On the Use of Double Sampling Method in Analysing Internally Generated Revenue: A Case Study of Olabisi Onabanjo University
DOI:
https://doi.org/10.46881/ajsn.v2i1.28Keywords:
Double Sampling, Estimation, Internally Generated Revenue, Olabisi Onabanjo UniversityAbstract
Funding Nigerian Government owned Institutions has been the responsibility of the Government. Federal institutions have been enjoying the ease flow of cash from the Federal Government.

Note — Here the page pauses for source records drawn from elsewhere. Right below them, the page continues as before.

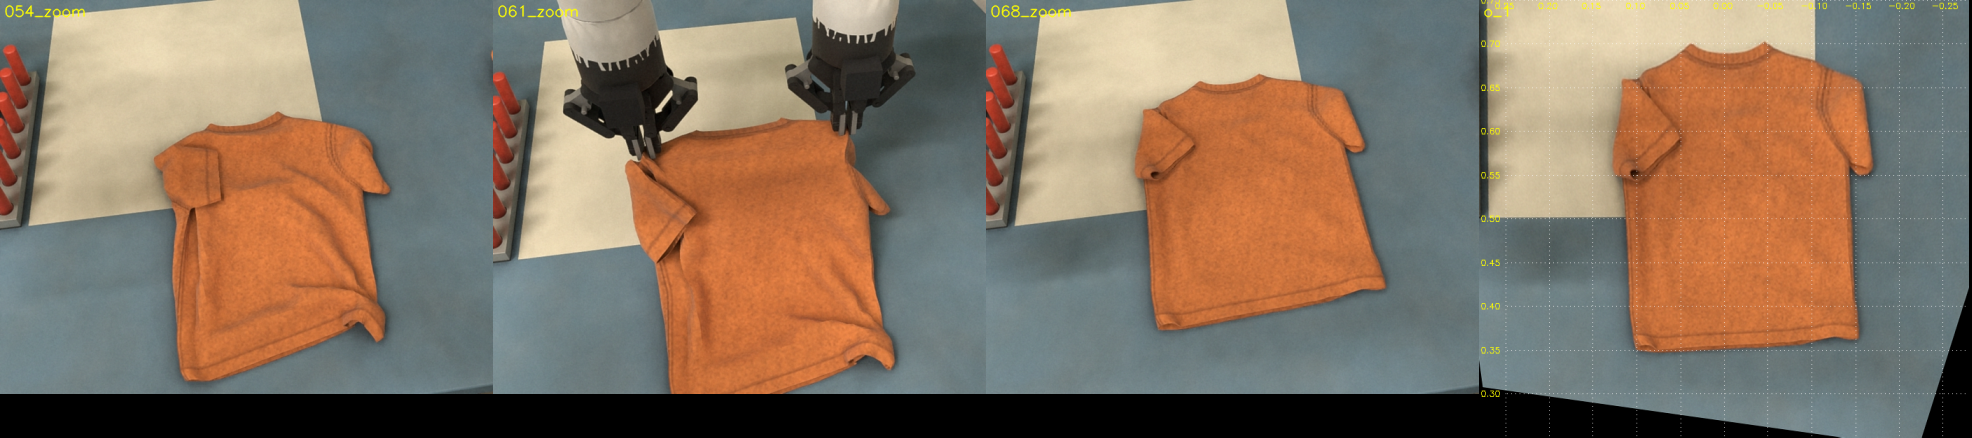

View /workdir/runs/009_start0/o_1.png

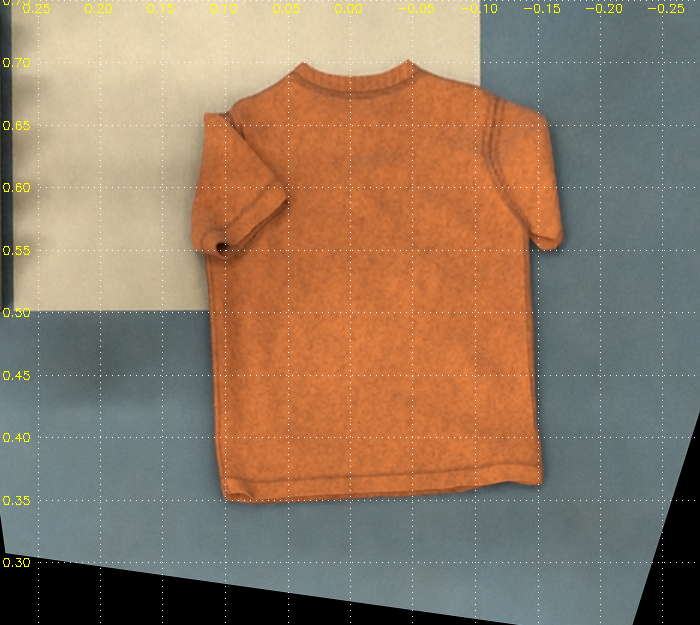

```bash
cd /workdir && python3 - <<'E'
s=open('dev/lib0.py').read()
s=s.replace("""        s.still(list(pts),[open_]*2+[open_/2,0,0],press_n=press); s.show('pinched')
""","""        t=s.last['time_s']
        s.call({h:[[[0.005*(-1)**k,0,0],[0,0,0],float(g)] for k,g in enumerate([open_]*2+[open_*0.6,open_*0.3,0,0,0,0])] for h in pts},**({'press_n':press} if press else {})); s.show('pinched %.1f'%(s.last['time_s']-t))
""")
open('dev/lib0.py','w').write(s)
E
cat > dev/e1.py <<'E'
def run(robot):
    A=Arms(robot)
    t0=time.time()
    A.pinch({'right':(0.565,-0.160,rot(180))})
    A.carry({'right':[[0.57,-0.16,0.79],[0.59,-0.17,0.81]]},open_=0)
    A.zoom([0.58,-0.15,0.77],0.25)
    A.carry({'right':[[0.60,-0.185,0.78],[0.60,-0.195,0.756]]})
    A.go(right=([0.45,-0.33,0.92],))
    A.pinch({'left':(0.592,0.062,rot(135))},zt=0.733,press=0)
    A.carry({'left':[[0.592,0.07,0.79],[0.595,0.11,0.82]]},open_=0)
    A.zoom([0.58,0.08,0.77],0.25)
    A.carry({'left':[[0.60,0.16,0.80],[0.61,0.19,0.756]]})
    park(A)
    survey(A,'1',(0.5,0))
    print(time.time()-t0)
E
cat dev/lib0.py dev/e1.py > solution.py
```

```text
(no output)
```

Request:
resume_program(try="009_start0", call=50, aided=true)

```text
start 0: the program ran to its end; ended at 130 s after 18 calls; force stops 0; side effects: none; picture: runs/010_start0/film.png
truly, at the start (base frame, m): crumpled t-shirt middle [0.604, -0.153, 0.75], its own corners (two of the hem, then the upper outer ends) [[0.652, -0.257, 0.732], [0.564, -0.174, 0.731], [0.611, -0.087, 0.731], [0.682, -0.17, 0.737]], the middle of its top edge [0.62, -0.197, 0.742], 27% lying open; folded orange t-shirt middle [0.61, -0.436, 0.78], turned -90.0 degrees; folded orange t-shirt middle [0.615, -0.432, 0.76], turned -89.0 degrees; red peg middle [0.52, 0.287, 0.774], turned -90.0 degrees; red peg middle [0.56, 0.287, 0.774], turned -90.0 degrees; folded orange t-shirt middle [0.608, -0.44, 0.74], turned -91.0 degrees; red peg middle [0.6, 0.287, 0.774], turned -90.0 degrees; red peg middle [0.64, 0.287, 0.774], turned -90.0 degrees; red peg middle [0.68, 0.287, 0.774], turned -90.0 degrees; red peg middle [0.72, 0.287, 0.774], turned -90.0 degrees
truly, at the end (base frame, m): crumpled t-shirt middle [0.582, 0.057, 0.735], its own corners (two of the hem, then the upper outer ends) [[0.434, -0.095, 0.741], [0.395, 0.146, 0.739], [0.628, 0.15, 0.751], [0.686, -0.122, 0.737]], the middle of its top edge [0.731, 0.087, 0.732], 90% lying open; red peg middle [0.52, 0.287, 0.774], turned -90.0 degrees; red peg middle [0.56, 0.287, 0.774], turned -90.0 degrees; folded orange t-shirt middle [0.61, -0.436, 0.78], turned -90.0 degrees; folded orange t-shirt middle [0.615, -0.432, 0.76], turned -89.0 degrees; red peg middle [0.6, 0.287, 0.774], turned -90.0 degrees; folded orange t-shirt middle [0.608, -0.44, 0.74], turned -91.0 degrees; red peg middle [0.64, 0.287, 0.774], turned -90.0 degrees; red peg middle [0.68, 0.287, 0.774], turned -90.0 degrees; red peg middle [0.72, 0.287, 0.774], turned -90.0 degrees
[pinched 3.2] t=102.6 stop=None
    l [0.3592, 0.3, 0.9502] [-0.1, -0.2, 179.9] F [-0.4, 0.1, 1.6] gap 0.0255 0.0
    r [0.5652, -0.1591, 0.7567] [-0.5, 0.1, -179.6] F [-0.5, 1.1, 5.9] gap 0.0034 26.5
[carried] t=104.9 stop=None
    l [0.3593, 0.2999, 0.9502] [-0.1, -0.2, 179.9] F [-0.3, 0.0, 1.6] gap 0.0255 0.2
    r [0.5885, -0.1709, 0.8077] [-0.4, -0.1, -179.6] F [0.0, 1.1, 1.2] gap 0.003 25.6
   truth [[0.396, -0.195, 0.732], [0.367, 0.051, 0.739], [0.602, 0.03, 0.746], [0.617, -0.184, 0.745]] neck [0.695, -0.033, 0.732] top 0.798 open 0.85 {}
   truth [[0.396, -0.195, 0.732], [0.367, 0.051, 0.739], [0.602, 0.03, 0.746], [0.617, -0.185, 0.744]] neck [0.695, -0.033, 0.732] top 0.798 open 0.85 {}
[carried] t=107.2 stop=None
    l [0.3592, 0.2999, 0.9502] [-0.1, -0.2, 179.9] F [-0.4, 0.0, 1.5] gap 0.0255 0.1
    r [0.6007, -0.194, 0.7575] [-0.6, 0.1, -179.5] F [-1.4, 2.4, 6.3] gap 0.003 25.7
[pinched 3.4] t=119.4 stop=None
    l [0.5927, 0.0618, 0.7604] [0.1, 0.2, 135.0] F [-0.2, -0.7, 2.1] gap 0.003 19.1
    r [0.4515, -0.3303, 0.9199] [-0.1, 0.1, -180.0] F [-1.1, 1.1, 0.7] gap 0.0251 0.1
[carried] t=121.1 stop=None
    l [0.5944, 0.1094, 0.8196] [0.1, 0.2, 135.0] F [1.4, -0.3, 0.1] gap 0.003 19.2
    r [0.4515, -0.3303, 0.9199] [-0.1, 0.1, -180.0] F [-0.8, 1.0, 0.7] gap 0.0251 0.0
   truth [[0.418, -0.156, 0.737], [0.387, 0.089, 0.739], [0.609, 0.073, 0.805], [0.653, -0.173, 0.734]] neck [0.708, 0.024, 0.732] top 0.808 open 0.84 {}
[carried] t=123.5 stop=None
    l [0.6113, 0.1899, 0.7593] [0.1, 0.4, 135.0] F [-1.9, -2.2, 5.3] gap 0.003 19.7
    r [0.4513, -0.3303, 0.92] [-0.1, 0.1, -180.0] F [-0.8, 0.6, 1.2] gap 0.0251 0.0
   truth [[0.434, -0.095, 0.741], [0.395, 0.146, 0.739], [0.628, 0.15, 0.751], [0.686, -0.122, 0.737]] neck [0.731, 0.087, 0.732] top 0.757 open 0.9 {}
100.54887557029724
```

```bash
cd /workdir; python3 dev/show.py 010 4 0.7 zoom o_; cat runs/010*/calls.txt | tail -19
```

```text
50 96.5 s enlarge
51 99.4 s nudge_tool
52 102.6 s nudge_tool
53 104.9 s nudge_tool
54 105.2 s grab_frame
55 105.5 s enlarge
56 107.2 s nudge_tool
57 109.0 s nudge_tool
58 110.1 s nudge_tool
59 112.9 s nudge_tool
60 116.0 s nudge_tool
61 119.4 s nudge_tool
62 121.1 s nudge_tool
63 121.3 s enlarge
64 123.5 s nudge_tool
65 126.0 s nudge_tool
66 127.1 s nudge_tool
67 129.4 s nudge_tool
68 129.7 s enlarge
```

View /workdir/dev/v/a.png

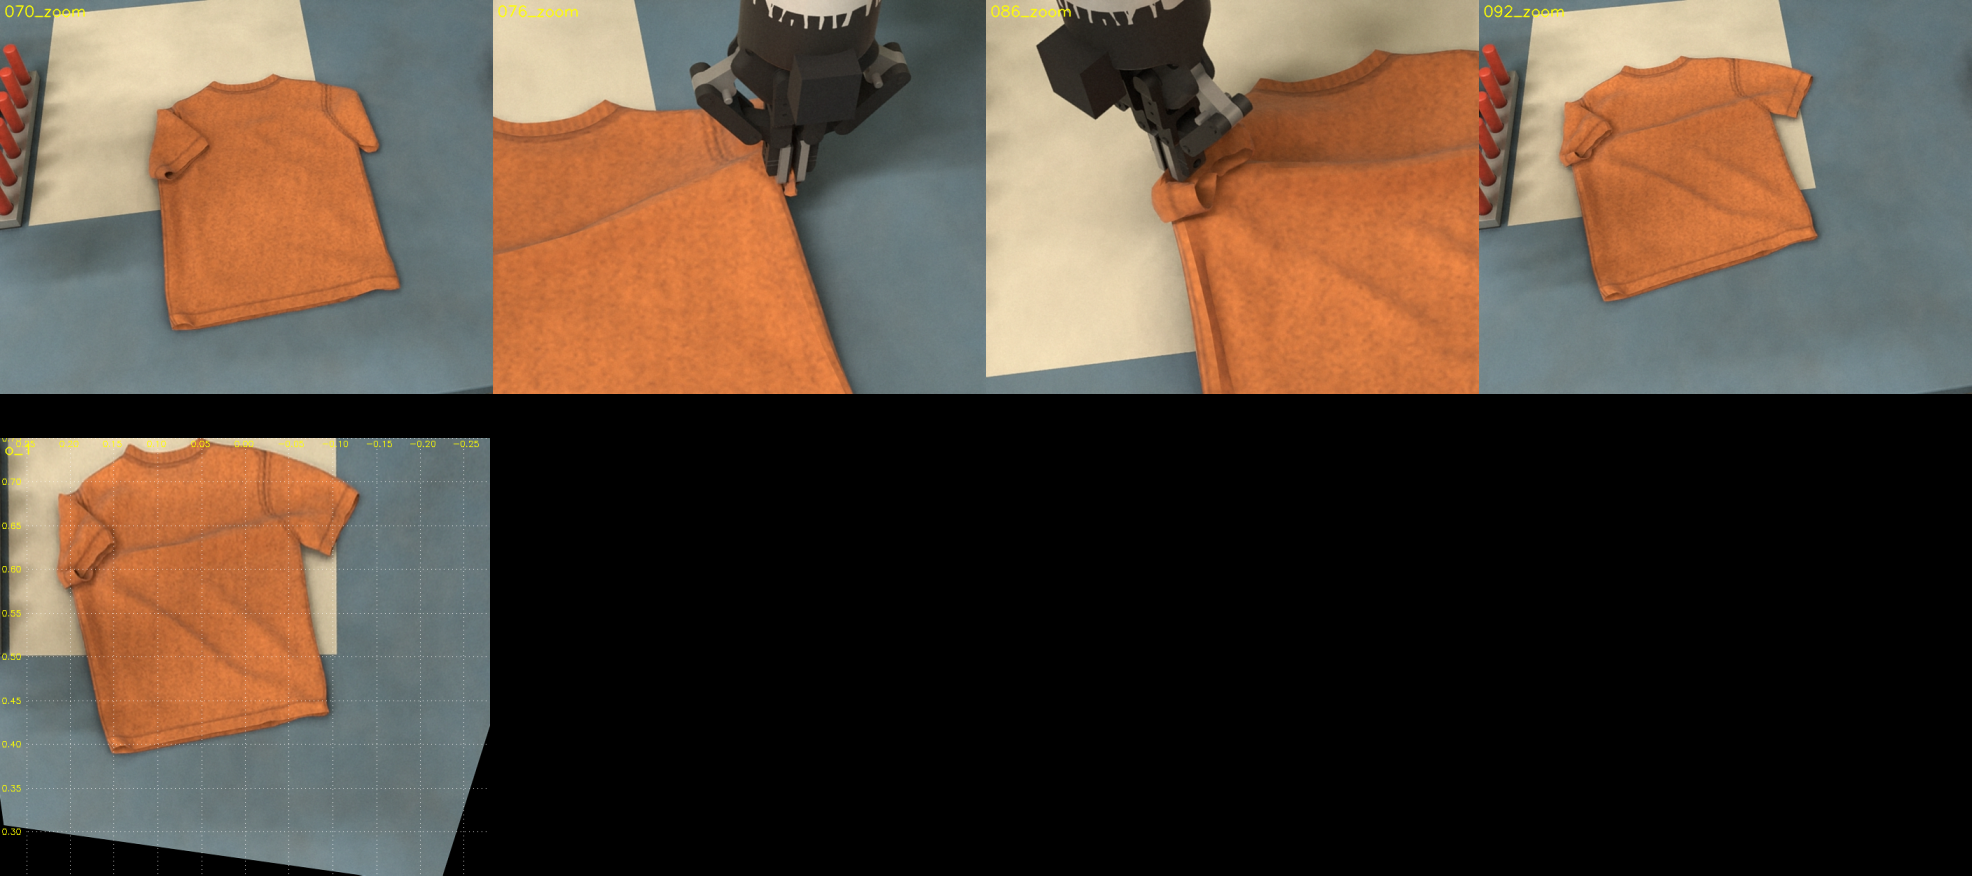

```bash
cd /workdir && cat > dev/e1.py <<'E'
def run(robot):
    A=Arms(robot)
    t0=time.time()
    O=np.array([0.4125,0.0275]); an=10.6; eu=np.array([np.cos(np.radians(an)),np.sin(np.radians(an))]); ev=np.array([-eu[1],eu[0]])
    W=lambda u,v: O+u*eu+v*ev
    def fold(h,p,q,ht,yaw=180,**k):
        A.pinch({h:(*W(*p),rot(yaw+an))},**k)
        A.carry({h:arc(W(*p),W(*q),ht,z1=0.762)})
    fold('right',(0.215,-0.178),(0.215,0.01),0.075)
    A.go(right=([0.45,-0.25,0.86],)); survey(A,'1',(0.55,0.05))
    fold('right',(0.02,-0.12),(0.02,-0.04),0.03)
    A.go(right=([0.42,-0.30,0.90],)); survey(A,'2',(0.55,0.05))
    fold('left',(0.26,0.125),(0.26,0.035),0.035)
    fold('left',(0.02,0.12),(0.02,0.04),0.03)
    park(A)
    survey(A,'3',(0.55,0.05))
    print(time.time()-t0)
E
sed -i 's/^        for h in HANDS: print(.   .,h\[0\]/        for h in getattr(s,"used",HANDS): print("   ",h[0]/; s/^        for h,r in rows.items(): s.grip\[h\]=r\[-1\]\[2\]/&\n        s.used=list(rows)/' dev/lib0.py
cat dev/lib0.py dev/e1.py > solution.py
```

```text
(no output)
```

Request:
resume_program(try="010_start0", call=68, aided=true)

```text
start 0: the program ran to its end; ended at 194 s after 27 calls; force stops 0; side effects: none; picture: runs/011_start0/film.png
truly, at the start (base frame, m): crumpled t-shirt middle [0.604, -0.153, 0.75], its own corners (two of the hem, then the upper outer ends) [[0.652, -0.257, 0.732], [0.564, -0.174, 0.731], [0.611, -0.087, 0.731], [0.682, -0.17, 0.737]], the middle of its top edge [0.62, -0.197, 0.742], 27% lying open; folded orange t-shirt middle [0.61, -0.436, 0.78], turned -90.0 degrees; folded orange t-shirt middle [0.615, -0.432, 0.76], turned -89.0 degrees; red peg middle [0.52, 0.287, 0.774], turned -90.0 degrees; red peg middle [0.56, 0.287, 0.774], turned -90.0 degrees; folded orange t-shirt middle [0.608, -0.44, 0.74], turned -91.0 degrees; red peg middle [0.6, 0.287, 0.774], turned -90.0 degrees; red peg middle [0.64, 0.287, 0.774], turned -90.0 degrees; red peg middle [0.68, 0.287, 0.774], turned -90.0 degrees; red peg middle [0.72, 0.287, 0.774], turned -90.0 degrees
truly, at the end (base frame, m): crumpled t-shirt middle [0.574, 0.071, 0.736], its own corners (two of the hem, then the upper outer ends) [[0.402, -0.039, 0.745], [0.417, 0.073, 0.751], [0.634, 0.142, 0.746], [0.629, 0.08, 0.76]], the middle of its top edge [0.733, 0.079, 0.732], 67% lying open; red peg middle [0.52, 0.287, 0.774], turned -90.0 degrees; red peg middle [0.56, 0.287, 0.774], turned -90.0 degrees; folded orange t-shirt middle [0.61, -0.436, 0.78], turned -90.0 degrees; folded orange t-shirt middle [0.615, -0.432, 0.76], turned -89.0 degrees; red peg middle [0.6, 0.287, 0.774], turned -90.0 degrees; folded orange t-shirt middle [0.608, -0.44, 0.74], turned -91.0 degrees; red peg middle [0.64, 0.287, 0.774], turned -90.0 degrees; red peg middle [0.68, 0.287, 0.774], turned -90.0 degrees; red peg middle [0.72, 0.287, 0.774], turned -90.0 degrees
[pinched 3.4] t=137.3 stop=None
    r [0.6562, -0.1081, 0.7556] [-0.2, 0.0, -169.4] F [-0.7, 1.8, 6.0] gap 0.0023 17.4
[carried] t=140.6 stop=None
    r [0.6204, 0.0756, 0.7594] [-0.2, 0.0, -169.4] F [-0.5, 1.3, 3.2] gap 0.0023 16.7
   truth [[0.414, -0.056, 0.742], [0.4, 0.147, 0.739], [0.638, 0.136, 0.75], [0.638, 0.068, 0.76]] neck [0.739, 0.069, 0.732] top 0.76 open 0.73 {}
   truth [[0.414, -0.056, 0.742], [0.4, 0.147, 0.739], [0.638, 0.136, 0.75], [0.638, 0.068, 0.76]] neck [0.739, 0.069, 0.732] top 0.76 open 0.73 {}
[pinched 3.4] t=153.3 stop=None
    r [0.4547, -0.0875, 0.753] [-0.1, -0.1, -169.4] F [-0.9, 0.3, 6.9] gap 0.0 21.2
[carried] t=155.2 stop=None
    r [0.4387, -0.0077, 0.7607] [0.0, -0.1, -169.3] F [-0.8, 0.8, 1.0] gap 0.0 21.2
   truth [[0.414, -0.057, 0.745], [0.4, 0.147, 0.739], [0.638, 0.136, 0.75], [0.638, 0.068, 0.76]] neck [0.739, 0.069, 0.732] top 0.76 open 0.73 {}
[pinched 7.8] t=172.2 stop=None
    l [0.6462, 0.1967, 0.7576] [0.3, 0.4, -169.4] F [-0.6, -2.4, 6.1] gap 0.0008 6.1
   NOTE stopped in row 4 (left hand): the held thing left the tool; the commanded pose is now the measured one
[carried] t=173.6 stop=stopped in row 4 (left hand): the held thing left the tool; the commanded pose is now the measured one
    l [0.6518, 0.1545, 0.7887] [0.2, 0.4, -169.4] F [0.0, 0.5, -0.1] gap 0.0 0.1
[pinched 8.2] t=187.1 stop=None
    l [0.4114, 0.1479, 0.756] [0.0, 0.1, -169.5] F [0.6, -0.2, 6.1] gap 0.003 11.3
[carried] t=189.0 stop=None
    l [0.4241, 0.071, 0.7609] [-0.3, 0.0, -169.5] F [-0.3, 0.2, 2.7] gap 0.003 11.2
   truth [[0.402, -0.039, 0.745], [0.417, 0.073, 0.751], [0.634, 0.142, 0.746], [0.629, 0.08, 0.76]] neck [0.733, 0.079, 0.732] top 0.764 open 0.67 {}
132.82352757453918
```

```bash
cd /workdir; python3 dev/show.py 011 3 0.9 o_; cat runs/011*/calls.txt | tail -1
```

However, State-owned Government Institutions like Olabisi Onabanjo University, as revealed in THE NATION newspaper, has been faced with under-funding from her host Government, hence, calling for creativity for this institution to create or increase the Internally Generated Revenue (IGR). Taking Olabisi Onabanjo University as a case study, this research used a Double Sampling for Regression Statistical Sampling with estimation method to estimate approximate total amount of eight hundred and sixty nine million naira (N869 Million) that the can generate annually from six proposed businesses with reference to the undergraduate population. These six businesses have the following estimate, percentage of contribution to IGR and the corresponding percentage coefficient of variation: Students’ Accommodation (N265 Million: 30.5%: 4.24%),Female Hair do and Male Hair cut (N172 Million: 19.77%: 12.21%), Egg Sales (N64 Million: 7.42%: 5.81%), Fruit Juice (N112 million: 12.90%: 8.56%), Customised Exercise Book (N36 million: 4.15%: 15.69%) and Bread Production (N220 million: 25.2%: 7.77%). It was recommended that Nigerian Institutions should endeavour to do these businesses. Similarly, there is need for Nigerian Institutions to establish the IGR directorate that will be delegated with the objectives on how to strategise on boosting, running and maintaining IGR activities for the institution in the most aggressive and profitable ways.